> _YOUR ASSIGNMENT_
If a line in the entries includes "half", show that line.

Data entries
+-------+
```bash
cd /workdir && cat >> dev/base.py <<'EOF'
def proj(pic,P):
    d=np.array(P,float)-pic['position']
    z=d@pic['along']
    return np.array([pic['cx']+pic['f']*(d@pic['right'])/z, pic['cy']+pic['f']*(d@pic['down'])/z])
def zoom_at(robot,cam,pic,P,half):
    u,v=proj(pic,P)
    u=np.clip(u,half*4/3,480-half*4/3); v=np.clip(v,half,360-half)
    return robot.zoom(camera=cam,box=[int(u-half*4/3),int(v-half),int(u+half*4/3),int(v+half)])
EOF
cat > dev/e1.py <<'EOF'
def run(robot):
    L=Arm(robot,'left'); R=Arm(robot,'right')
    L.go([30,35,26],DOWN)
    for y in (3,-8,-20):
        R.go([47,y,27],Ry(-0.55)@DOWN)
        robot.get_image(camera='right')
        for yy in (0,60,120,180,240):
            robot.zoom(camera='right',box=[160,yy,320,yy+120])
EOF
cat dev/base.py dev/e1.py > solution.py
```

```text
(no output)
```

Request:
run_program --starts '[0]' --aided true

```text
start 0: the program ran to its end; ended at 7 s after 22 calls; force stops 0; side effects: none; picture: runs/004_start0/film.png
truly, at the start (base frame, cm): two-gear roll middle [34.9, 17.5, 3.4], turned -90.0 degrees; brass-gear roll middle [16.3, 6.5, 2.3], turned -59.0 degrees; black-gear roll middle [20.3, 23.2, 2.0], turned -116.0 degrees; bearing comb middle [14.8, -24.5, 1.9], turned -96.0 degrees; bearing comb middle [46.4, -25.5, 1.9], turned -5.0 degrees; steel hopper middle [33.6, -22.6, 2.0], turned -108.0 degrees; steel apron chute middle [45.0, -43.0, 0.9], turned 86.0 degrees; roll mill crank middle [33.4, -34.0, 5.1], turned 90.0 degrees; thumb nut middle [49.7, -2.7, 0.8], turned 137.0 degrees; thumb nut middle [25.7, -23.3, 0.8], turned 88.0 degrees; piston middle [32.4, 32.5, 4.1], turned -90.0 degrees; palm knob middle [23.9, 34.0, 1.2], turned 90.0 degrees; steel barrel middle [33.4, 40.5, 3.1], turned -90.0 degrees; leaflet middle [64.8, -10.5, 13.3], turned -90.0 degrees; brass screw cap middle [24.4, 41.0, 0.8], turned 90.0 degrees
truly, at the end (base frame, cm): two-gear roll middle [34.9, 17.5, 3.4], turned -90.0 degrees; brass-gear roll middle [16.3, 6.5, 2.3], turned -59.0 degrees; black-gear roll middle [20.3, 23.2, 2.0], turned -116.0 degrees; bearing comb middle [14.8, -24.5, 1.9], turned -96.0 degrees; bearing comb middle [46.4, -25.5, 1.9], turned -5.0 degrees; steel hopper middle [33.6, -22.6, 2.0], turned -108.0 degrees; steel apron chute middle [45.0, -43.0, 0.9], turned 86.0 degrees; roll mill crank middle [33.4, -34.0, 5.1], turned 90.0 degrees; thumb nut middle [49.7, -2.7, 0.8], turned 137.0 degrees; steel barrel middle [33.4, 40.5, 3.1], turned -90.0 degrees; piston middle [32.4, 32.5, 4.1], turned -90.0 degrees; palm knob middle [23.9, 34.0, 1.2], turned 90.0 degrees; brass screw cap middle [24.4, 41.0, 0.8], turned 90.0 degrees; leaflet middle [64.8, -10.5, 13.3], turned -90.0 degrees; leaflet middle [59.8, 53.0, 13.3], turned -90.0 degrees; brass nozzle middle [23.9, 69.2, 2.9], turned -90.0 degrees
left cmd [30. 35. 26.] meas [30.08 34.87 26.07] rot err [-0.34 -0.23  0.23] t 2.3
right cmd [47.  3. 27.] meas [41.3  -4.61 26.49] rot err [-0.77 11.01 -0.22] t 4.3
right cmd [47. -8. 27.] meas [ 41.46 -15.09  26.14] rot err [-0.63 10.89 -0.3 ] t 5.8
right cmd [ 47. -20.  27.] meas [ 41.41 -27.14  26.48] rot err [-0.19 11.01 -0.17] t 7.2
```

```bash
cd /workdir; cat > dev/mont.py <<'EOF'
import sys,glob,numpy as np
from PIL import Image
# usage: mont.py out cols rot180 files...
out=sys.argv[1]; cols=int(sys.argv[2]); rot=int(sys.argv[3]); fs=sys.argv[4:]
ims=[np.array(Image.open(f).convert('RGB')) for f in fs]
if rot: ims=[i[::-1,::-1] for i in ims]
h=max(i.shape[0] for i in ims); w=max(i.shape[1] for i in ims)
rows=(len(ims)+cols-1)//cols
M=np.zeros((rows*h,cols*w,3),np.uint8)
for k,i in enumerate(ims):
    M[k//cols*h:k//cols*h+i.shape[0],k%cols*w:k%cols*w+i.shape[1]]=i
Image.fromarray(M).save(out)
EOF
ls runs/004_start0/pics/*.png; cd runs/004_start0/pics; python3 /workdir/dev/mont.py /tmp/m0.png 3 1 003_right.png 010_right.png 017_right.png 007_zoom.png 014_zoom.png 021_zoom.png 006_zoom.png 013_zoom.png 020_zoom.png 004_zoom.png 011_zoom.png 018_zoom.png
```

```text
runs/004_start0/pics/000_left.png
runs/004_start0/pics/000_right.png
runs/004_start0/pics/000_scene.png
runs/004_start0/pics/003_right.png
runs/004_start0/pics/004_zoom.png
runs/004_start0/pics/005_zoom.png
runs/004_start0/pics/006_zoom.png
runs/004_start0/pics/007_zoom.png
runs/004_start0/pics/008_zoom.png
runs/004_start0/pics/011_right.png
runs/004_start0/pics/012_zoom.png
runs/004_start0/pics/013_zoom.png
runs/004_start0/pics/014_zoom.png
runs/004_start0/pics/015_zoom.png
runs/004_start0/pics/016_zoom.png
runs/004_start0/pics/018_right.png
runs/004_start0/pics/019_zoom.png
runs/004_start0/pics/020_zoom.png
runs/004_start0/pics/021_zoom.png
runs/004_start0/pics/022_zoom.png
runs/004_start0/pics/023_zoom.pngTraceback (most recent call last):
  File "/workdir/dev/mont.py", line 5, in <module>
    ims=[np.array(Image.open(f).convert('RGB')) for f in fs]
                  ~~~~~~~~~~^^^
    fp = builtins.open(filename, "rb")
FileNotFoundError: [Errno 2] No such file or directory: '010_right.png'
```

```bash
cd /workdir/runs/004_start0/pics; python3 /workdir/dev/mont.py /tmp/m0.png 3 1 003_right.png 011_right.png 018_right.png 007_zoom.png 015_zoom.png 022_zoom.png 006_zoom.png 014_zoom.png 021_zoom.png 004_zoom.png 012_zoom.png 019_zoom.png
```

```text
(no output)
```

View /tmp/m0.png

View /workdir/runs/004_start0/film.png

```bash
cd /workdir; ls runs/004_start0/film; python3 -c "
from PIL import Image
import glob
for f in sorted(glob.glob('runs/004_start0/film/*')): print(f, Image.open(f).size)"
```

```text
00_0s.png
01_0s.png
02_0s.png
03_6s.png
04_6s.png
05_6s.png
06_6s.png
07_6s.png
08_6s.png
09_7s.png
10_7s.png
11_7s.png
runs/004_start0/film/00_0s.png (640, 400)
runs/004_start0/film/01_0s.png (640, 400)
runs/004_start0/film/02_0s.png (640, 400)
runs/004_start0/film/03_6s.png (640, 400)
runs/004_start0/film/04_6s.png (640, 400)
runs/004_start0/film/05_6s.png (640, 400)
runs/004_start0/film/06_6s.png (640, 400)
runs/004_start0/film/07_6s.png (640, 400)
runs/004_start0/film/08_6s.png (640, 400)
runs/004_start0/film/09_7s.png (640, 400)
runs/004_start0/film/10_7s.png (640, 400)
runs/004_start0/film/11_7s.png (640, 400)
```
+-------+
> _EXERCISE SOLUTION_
def zoom_at(robot,cam,pic,P,half):
    u=np.clip(u,half*4/3,480-half*4/3); v=np.clip(v,half,360-half)
    return robot.zoom(camera=cam,box=[int(u-half*4/3),int(v-half),int(u+half*4/3),int(v+half)])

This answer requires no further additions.